Другая часть ответа гораздо сложнее и может увести нас в совсем иные — и столь излюбленные мной — области особенностей человеческого и моего, в частности мышления, рассуждений о нравственности и отсутствии таковой, множественных рефлексий, вдохновенной препаровки собственных эмоций и поступков, долгих часов, проведенных в почти медитативном состоянии глубокого самоанализа, длинных логических построений, сложных уравнений взаимоотношений, с постоянными инстинктов, привычек, сильных чувств и переменными настроений, эмоций, капризов и прихотей; в общем, всего того, что составляло и составляет мою внутреннюю, вполне насыщенную жизнь. Да, требуя от Эбисса абсолютной и безоговорочной верности, я сам первым пошел на измену. Я был дико, болезненно ревнив — а, может, просто до невозможности жаден: сама мысль о том, что я упущу хоть что-то из слов, жестов, прикосновений или ласк того, кого я люблю, была для меня мучительной до такой степени, что горло перехватывало удушливым спазмом. Поэтому мои требования казались мне естественными — а вот мальчику абсурдными и нелепыми; он и так принадлежал мне полностью — по его словам. Невозможно было требовать от него оставить весь окружающий мир без внимания — просто потому, что все сутки напролет вместе мы быть не могли, но ни о ком другом он не думал долее минуты. Интересно, что умом я понимал такую логику — и полностью был с ней согласен, и знал, что ему можно доверять — действительно, все его мысли были обо мне. Но всем прочим своим существом, которое не так уж и редко бывало лишено всякого разума и рассудительности, особенно, если дело касалось любимых мною людей, я не мог даже допустить возможности того, что кому-то другому, кроме меня, будет дозволено находиться рядом или тем паче прикоснуться к этому пленительному созданию.
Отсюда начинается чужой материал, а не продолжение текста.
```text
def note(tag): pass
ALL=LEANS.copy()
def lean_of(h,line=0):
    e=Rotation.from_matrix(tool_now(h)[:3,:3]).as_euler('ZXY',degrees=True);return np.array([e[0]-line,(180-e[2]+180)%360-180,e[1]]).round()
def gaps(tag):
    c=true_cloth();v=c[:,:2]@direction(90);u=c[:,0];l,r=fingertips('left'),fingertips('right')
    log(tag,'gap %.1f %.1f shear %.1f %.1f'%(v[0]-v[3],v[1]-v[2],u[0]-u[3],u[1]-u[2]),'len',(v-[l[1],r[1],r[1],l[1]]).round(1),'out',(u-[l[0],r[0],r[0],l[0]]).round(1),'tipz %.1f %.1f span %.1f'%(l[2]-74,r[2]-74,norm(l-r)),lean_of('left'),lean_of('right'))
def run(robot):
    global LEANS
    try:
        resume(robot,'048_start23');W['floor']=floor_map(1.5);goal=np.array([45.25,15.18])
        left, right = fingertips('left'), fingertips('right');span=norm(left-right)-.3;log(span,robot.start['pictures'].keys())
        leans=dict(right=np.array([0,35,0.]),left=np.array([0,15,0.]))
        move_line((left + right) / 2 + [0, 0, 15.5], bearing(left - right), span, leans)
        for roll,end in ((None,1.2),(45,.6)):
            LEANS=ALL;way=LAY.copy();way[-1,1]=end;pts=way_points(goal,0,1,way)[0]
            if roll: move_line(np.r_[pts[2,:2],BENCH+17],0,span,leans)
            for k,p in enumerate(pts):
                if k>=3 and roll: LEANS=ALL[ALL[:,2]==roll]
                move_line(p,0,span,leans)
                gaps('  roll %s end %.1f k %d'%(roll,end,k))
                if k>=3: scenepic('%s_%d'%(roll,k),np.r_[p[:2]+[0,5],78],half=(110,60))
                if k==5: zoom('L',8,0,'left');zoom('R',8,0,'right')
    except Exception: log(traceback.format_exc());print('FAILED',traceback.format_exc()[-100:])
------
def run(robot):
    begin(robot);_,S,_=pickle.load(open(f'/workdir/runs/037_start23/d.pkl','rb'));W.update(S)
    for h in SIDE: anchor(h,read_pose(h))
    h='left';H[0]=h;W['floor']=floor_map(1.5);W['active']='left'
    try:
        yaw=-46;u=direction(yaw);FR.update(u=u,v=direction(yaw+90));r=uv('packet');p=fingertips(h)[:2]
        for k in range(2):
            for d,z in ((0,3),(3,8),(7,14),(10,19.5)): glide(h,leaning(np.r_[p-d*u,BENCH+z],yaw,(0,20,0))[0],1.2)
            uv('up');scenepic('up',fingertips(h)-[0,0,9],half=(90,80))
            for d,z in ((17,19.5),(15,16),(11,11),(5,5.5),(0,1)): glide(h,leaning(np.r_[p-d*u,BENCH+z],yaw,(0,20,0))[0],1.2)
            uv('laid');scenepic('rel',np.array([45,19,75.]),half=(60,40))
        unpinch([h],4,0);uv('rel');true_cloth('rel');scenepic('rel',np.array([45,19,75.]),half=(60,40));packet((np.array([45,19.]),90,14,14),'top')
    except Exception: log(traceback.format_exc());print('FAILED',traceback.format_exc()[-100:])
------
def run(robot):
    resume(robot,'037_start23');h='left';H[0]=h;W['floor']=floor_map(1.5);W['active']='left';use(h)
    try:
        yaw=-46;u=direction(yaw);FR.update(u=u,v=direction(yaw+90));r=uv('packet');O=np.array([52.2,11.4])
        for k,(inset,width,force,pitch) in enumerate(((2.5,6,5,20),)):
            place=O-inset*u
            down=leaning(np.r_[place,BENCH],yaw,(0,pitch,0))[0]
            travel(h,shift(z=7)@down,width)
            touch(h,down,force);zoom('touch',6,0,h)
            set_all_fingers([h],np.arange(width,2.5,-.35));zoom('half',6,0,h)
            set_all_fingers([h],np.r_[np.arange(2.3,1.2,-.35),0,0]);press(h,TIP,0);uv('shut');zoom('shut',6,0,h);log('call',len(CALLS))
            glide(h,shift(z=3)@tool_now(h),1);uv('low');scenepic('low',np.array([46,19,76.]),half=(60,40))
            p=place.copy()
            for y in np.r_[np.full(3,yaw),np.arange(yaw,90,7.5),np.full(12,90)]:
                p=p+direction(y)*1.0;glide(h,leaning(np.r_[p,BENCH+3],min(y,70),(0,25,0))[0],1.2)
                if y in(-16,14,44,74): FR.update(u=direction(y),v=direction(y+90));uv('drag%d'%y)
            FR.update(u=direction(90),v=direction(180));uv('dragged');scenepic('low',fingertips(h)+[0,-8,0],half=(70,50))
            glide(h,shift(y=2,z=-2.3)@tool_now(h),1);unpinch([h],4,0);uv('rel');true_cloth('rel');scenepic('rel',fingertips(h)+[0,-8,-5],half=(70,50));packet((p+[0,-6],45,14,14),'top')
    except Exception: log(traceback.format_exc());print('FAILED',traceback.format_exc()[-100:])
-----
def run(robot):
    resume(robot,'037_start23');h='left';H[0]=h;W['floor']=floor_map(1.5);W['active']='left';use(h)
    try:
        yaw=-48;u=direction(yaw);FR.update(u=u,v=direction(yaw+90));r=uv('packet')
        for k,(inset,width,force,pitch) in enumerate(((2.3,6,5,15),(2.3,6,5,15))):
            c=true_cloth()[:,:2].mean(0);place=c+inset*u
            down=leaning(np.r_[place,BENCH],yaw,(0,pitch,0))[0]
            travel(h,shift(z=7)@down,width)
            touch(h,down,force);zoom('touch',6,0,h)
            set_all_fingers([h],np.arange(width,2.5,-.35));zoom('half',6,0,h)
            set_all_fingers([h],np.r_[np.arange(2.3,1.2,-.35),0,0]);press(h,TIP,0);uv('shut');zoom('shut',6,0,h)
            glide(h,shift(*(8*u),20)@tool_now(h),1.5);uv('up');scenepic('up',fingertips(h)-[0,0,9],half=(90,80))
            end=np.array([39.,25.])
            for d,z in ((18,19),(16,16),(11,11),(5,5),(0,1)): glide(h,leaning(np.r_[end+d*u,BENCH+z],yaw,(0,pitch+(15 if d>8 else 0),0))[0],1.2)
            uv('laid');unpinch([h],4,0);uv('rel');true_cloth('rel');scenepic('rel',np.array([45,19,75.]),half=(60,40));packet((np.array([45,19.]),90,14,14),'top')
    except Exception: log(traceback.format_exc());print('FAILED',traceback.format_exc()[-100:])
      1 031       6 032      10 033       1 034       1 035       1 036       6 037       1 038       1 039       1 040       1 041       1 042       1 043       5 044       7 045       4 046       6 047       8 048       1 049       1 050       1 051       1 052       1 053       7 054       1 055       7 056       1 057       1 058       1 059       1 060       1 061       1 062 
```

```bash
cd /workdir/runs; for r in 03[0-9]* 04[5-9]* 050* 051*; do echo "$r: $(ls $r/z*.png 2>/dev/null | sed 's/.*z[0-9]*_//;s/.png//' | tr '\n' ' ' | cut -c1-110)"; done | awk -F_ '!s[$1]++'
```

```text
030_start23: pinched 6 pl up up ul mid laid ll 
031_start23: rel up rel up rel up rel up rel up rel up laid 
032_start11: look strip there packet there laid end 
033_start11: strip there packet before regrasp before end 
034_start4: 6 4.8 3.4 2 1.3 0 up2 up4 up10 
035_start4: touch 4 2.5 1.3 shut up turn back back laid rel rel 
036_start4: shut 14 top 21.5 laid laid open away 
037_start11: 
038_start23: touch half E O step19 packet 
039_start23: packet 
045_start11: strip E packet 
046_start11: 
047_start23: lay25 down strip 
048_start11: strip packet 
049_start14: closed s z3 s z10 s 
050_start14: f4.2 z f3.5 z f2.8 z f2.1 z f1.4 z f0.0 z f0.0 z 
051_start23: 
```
Итак, я требовал невозможного и неестественного; тем более неестественного, если принять во внимание на редкость вольные нравы Империи, а, в особенности, аристократии ее, и воспитание самого Эбисса, с ранней юности бывшего всеобщим баловнем и предметом обожания. Я понимал неестественность и тягостность своих желаний. И предвидел то, что рано или поздно моя ревность не останется абстрактной, а будет сосредоточена на ком-нибудь совершенно реальном. Предвидел я и все то, что я испытаю при этом — а так же то, как буду себя вести. Зная, что мне иногда присущ совершенно искренний, безыскусный и необуздываемый — и то и другое для меня вещи не вполне свойственные — гнев и абсурдная привычка рвать все и сразу, даже если повода для этого нет… зная все это, я довольно сознательно сделал сам шаг в этом направлении. В частности, я хотел быть сам — небезупречен, познать и искушение, и преступление, и наказание, для того, чтобы быть милосерднее и терпимее, когда сам окажусь на месте не подсудимого, но судьи. Это донельзя ясно указывало мне самому на мою безмерную, сатанинскую гордыню, которую трудно было предположить по моим обычным действиям и манерам — но она составляла какую-то глубинную сущность всей моей натуры. Когда-то довольно рано в старой книге какого-то христианского проповедника двух-трехвековой давности я обнаружил такое трактование смысла воплощения Бога в человеческом теле: чтобы быть по-настоящему милосердным к людям, Творцу нужно было познать все искушения, соблазны, страдания, горе и радости человеческой жизни на своем опыте, изнутри, а не свысока. Не знаю, насколько это трактование было каноническим — но меня оно почему-то тогда потрясло; а так же крепко легло в глубины моей памяти, чтобы вернуться вот таким вот неожиданным образом — ибо я помнил о нем, когда делал все то, что делал.
Реакция Эбисса была более чем неожиданной — в первую очередь это было только крайнее изумление, и единственным мотивом его была даже не мое лишенное всякой логики поведение: делать именно то, что осуждаешь и запрещаешь; не негодование по поводу объекта измены — какая-то девчонка не годилась ему и в подметки по всем статьям; по-моему, больше всего его удивило то, что я, оказывается, могу совершать столь мелкие, несерьезные поступки. Видимо, моя случайная интрижка в его глазах выглядела чем-то сродни сошествию божества местного масштаба на землю прямо под изумленными взглядами почитателей. Не знаю, каким образом, без всякого сознательного усилия, до сих пор для него я выглядел каким-то высшим существом и все мои деяния имели поистине эпический размах — если не по факту свершения, то по эмоциональной реакции. Обзаведение любовницей, даже — а, возможно, и тем более — весьма хорошенькой, в эти рамки никак не вписывалось: по его представлению я должен был соблазнить как минимум императрицу, уж если мне взбрела в голову такая причуда. Не могу сказать, что меня обрадовала такая трактовка событий — мне вовсе не хотелось при жизни становиться памятником самому себе в десятикратную величину.